AI models are making strides in real-world coding tasks, but freelance coders still hold the edge in reliability and accuracy. A recent study by researchers at PeopleTec compared AI models and human coders in a series of programming challenges, shedding light on the strengths and limitations of AI in the freelance coding industry.
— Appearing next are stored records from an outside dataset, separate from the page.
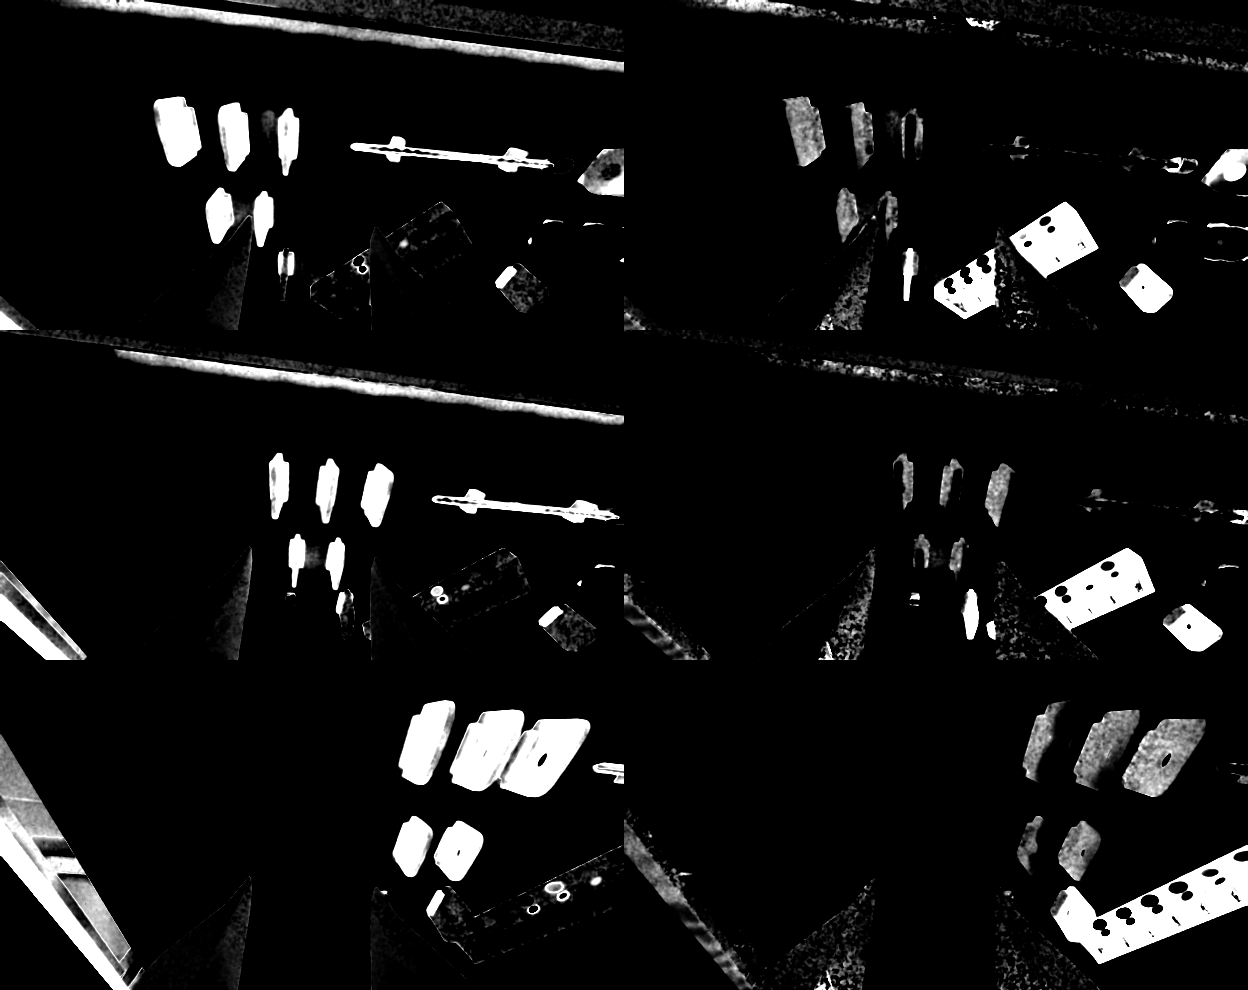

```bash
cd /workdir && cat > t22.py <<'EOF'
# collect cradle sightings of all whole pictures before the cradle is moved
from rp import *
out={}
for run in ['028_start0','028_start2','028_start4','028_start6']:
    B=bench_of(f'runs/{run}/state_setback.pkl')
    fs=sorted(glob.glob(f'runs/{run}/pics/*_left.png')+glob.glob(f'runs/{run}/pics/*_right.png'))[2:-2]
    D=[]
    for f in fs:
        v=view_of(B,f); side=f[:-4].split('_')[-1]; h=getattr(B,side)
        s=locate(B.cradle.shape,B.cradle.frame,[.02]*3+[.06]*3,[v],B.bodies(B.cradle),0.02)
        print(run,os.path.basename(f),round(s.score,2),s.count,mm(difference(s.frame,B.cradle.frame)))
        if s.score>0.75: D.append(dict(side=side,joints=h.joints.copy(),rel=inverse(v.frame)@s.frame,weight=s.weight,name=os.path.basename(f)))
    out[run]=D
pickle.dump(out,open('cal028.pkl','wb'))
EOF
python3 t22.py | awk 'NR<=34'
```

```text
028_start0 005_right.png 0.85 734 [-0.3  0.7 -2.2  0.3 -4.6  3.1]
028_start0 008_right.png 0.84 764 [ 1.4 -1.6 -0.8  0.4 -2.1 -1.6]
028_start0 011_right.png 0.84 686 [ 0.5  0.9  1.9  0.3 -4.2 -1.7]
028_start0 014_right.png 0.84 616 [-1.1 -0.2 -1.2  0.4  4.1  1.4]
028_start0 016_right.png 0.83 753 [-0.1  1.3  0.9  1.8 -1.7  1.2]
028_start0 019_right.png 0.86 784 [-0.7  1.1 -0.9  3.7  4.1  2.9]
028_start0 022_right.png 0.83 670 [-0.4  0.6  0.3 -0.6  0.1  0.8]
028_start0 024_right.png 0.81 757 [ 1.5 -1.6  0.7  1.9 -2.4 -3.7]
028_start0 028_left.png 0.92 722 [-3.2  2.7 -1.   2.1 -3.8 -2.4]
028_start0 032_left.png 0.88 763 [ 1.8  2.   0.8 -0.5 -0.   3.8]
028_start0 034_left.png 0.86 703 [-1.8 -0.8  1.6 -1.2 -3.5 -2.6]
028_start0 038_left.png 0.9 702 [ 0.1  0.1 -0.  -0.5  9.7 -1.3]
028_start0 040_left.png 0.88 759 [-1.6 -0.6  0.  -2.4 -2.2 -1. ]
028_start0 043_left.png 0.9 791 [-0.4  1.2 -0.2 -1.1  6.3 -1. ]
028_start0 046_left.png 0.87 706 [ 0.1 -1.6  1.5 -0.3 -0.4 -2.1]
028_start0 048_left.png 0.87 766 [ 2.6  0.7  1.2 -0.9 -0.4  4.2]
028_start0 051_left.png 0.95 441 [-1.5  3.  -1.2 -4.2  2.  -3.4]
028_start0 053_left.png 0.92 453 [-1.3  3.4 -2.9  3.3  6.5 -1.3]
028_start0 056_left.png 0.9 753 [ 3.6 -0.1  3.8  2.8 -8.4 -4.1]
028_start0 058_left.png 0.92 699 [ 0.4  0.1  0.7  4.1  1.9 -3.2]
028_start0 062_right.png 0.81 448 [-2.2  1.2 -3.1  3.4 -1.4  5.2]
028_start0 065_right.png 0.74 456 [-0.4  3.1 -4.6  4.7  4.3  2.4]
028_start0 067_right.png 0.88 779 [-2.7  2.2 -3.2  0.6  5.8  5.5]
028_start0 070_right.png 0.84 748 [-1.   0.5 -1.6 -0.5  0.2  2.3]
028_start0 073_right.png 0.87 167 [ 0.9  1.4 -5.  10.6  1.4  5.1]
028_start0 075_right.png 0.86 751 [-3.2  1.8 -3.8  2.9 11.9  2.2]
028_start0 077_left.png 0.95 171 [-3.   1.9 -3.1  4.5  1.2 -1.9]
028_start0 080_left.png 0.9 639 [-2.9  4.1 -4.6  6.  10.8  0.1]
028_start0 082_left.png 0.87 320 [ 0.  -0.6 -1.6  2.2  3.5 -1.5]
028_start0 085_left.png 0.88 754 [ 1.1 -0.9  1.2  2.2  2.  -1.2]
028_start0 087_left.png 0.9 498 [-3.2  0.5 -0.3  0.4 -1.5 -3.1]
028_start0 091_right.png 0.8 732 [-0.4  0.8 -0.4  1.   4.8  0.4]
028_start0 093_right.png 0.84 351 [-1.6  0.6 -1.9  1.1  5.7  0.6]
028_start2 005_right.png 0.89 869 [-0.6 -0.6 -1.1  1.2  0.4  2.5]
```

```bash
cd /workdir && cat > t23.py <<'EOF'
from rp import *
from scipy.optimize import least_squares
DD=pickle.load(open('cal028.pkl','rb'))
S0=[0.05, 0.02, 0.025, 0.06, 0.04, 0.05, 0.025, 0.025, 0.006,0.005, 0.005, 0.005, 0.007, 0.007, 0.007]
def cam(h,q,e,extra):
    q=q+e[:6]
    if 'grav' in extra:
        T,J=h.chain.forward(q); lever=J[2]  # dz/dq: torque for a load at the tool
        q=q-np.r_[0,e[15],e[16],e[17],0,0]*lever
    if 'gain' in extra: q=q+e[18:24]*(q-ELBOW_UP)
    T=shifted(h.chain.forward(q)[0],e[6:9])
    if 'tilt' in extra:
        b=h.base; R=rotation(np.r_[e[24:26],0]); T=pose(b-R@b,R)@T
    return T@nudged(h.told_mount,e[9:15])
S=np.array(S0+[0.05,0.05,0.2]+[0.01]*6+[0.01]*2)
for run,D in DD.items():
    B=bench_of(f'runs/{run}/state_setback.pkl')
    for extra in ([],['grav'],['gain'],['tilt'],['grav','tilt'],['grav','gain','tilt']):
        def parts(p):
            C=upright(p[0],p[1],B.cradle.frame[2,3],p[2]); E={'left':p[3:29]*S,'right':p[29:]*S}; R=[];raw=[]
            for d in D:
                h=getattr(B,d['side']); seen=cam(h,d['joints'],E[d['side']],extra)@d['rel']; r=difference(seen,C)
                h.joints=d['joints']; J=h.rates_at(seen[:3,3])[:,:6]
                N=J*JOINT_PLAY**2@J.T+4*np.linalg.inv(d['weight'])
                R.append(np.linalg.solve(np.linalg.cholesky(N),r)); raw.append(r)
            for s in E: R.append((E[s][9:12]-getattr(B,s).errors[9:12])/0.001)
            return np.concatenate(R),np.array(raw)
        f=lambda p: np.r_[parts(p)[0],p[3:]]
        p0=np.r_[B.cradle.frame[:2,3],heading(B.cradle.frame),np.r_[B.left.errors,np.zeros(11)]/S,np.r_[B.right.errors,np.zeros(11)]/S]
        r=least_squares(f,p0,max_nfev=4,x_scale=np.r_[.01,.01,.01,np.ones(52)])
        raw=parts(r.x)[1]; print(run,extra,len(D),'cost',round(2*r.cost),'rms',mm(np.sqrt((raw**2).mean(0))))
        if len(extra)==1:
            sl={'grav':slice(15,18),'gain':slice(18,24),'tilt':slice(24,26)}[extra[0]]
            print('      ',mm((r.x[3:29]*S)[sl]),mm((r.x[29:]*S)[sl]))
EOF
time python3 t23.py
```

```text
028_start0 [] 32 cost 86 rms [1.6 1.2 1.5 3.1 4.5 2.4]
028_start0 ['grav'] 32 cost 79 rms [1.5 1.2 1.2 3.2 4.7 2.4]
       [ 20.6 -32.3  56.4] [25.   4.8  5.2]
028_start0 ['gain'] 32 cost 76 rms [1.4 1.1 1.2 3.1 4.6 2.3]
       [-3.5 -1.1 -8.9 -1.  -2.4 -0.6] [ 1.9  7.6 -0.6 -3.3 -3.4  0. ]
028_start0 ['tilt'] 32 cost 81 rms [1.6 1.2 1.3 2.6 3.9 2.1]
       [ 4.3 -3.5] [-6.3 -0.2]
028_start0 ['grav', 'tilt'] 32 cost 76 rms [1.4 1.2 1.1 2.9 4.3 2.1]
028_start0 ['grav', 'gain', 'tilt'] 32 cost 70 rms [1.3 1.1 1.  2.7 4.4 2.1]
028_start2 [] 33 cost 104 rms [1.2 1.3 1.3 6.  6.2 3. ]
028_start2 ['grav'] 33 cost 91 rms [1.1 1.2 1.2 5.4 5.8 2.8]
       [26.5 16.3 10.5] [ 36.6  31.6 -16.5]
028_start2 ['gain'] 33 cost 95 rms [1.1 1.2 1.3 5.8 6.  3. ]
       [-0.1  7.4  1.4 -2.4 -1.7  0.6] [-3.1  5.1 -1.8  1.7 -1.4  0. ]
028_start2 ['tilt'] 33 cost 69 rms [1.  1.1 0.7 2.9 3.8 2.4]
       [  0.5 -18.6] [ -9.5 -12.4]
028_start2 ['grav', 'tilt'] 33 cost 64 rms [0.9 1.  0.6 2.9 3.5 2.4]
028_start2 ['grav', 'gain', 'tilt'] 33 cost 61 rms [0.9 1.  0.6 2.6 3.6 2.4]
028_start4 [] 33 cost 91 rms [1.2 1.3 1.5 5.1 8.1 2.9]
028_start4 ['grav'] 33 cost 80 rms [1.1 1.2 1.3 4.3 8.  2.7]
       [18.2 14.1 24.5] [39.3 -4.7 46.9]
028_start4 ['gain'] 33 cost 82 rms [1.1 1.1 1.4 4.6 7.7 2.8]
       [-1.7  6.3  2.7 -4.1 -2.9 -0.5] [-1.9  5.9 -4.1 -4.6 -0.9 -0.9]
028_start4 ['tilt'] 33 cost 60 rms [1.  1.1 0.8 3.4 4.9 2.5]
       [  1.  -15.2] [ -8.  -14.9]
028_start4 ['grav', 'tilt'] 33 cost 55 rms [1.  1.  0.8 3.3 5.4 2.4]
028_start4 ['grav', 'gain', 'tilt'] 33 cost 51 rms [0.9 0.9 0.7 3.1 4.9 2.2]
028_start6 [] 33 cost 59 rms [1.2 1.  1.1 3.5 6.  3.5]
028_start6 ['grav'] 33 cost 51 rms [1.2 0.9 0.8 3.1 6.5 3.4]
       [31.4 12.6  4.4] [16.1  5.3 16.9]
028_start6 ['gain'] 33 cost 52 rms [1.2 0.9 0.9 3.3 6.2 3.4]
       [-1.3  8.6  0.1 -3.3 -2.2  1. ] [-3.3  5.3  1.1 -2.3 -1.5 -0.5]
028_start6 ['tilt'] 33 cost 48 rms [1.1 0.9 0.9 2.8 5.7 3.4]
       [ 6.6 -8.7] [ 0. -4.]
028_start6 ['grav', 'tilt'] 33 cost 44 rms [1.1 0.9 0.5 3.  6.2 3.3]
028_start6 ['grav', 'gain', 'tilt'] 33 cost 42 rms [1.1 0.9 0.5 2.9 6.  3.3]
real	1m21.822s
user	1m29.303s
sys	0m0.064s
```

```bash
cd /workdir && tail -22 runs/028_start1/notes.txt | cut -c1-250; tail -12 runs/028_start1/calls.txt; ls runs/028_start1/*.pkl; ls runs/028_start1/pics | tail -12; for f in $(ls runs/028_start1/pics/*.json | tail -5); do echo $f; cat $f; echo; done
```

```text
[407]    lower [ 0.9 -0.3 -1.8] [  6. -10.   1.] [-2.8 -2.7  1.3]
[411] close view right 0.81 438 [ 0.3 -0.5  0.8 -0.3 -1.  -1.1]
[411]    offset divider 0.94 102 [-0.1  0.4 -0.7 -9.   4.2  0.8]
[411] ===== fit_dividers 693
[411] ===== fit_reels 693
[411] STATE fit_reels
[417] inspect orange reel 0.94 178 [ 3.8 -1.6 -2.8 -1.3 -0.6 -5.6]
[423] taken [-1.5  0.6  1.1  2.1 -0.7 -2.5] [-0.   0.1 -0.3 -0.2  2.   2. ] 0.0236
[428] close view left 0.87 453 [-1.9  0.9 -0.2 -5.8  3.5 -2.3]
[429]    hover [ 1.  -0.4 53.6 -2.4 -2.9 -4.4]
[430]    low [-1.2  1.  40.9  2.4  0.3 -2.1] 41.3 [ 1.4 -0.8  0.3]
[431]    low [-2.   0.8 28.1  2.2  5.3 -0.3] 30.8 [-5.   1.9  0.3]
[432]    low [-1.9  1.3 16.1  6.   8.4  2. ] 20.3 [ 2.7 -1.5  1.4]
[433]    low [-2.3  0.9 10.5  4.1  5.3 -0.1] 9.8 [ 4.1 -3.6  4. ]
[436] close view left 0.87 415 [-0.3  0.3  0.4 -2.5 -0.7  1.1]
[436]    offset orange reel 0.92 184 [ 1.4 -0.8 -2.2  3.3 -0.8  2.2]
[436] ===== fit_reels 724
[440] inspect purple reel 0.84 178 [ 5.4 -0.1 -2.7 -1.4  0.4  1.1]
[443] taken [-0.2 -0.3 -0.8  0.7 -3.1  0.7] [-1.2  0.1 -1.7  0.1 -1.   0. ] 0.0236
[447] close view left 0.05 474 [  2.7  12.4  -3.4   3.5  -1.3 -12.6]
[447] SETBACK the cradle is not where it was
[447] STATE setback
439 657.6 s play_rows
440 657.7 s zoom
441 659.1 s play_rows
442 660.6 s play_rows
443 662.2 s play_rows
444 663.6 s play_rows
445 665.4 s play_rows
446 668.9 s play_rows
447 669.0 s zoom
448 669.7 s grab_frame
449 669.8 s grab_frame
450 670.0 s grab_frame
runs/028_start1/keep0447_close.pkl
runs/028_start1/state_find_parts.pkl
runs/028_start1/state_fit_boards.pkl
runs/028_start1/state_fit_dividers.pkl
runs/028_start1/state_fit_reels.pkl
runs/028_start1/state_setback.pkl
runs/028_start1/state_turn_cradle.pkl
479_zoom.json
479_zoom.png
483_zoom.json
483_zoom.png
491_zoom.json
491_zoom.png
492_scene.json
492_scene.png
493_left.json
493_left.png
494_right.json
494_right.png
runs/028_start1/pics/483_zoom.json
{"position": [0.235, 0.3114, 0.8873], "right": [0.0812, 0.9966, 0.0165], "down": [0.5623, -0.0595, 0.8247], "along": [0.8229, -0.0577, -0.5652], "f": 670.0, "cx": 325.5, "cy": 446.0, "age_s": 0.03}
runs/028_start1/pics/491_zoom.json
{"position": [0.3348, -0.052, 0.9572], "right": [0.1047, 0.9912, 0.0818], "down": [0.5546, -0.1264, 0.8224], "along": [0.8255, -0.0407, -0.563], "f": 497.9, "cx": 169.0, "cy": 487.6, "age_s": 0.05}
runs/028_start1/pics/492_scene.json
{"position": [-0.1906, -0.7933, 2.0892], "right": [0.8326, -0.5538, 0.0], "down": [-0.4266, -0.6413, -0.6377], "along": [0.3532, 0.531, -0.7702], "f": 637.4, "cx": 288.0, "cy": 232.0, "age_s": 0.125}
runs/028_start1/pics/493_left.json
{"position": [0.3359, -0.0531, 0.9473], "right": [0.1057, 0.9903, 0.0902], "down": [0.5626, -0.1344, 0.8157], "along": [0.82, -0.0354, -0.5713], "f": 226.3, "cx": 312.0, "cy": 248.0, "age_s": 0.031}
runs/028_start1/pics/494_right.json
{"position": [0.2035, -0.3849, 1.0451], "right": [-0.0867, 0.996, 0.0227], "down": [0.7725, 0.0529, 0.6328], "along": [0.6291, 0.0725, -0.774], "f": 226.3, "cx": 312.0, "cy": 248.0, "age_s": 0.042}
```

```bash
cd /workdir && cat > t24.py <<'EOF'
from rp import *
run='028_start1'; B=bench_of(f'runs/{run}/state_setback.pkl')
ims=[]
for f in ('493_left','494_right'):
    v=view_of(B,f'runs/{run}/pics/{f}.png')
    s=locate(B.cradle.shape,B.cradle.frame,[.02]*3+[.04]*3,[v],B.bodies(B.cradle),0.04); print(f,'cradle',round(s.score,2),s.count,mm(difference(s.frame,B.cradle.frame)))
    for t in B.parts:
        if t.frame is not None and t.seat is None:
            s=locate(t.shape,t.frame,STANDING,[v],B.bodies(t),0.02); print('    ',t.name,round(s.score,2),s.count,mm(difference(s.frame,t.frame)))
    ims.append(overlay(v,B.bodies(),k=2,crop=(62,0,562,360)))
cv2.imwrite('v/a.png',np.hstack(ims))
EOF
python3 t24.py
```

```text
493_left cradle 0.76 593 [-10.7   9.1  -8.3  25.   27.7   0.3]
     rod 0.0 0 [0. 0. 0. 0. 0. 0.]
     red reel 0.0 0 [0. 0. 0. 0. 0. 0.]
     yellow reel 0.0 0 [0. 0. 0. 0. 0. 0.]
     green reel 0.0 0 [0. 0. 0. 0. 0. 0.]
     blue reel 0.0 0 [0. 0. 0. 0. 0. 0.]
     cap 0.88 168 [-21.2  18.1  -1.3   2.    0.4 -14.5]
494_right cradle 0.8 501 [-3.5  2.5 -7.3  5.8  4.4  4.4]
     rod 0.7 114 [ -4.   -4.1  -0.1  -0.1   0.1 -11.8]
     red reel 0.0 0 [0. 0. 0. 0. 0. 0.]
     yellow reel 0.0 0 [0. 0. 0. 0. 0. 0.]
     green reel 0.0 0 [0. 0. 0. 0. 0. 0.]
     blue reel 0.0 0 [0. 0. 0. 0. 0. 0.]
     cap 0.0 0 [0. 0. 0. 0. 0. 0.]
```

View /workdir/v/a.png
The study, titled "Can AI Freelancers Compete? Benchmarking Earnings, Reliability, and Task Success at Scale," evaluated four AI models—Claude 3.5 Haiku, GPT-4o-mini, Qwen 2.5, and Mistral—against a dataset of 1,115 coding tasks sourced from Freelancer.com. The tasks, valued at an average of $306 each, covered a range of programming and data analysis challenges.
AI Model Performance
The AI models were tested on their ability to complete the tasks accurately and efficiently. Claude 3.5 Haiku emerged as the top performer, solving 877 tasks with an accuracy rate of 78.7%. GPT-4o-mini followed closely, solving 862 tasks with a 77.3% success rate. Qwen 2.5 and Mistral trailed behind, solving 764 and 474 tasks, respectively.
"Claude 3.5 Haiku narrowly outperformed GPT-4o-mini, both in accuracy and in dollar earnings," the researchers noted. However, none of the models matched the estimated 95% success rate of human software engineers.
SWE-Lancer Benchmark
The study was partly inspired by OpenAI's SWE-Lancer benchmark, which accumulated over $1 million worth of software tasks. The PeopleTec researchers aimed to create a more universal benchmark by evaluating the AI models on a broader range of tasks.
In the OpenAI benchmark, the AI models struggled with more complex problems. For instance, Claude 3.5 Sonnet earned only $208,050 on the SWE-Lancer Diamond set, resolving just 26.2% of issues. This highlights the current limitations of AI in handling high-difficulty coding tasks.
AI Assisting Freelancers
While AI models are not yet capable of replacing freelance coders, they are increasingly being used to assist with tasks. David Noever, chief scientist at PeopleTec, noted that AI models are already helping with generating job requirements, answering queries, and scoring responses.
"AI models are being integrated into the freelance workflow, from generating requirements to evaluating solutions," Noever said. He predicts that full automation of these tasks may be achievable within months, though human oversight will remain essential.
Open Source Model Limitations
The study also revealed that open source AI models, such as Qwen 2.5 and Mistral, tend to underperform compared to commercial models like Claude and GPT-4o-mini. This disparity is particularly noticeable at parameter sizes of 30 billion or more, suggesting that advanced infrastructure may be required to optimize AI performance.
Despite these limitations, the findings underscore the potential of AI in the coding industry. As AI models continue to improve, they could significantly transform the freelance coding landscape, offering both opportunities and challenges for human coders.